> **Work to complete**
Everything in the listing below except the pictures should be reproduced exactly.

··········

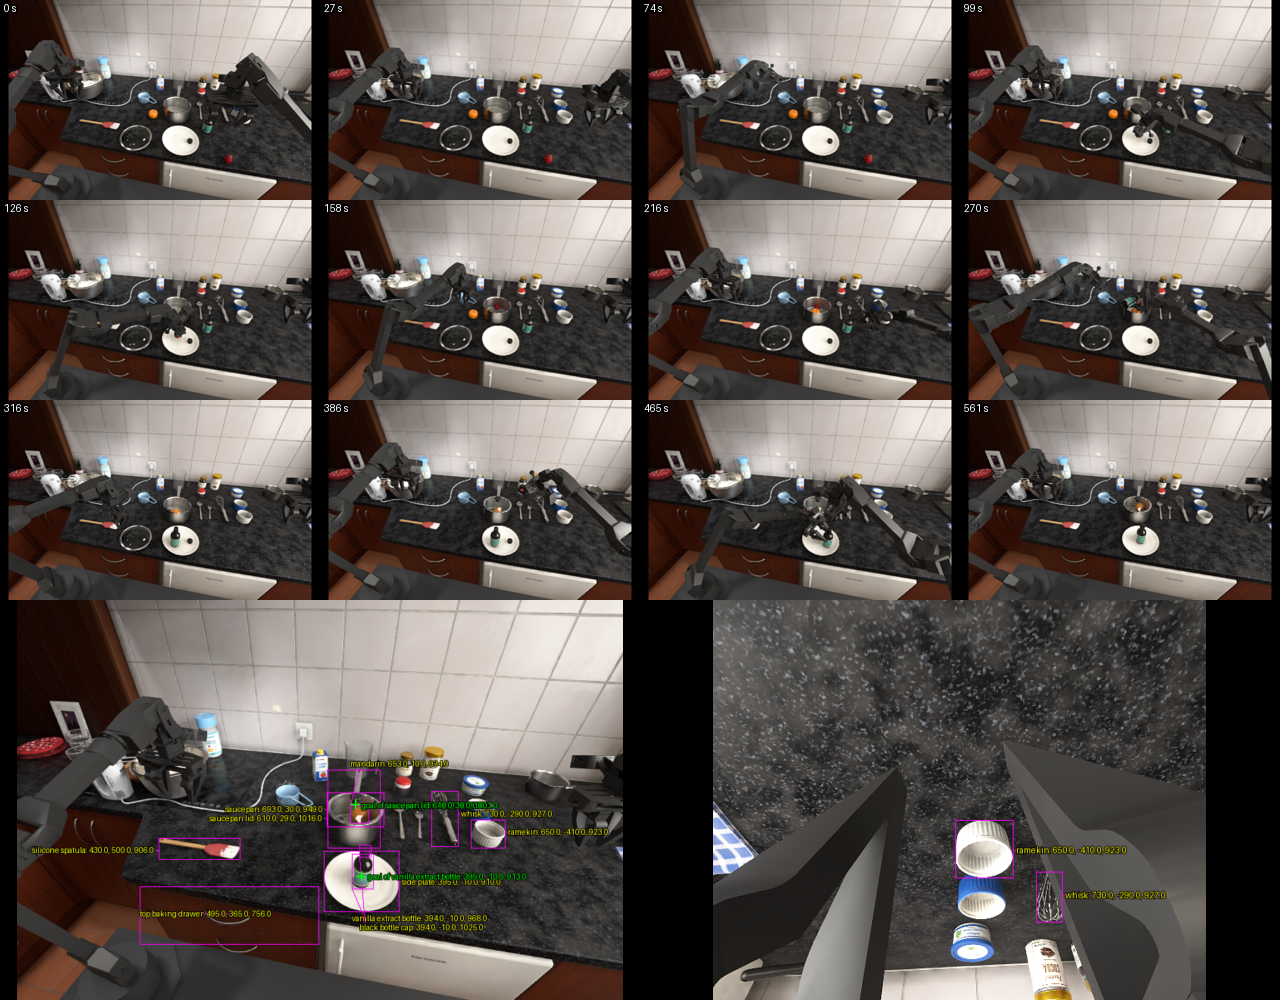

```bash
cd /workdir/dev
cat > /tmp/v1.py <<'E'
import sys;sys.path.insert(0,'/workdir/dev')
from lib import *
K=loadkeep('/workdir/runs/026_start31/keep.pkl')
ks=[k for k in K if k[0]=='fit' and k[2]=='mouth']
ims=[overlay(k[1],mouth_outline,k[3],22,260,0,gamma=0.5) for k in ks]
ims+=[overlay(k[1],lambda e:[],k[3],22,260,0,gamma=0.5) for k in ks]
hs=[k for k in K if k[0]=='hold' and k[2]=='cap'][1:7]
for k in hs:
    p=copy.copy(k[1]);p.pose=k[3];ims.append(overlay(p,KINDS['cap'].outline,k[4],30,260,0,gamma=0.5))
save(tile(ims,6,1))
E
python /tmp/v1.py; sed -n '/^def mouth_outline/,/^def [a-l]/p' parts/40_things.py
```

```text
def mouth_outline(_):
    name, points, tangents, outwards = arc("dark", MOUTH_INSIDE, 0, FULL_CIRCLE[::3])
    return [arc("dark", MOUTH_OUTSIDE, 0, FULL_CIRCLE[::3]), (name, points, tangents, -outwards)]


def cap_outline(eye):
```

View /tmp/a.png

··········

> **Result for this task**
```bash
cd /workdir/dev
cat > /tmp/v1.py <<'E'
import sys;sys.path.insert(0,'/workdir/dev')
from lib import *
K=loadkeep('/workdir/runs/026_start31/keep.pkl')
ks=[k for k in K if k[0]=='fit' and k[2]=='mouth']
ims=[overlay(k[1],mouth_outline,k[3],22,260,0,gamma=0.5) for k in ks]
ims+=[overlay(k[1],lambda e:[],k[3],22,260,0,gamma=0.5) for k in ks]
hs=[k for k in K if k[0]=='hold' and k[2]=='cap'][1:7]
for k in hs:
    p=copy.copy(k[1]);p.pose=k[3];ims.append(overlay(p,KINDS['cap'].outline,k[4],30,260,0,gamma=0.5))
save(tile(ims,6,1))
E
python /tmp/v1.py; sed -n '/^def mouth_outline/,/^def [a-l]/p' parts/40_things.py
```

```text
def mouth_outline(_):
    name, points, tangents, outwards = arc("dark", MOUTH_INSIDE, 0, FULL_CIRCLE[::3])
    return [arc("dark", MOUTH_OUTSIDE, 0, FULL_CIRCLE[::3]), (name, points, tangents, -outwards)]


def cap_outline(eye):
```

View /tmp/a.png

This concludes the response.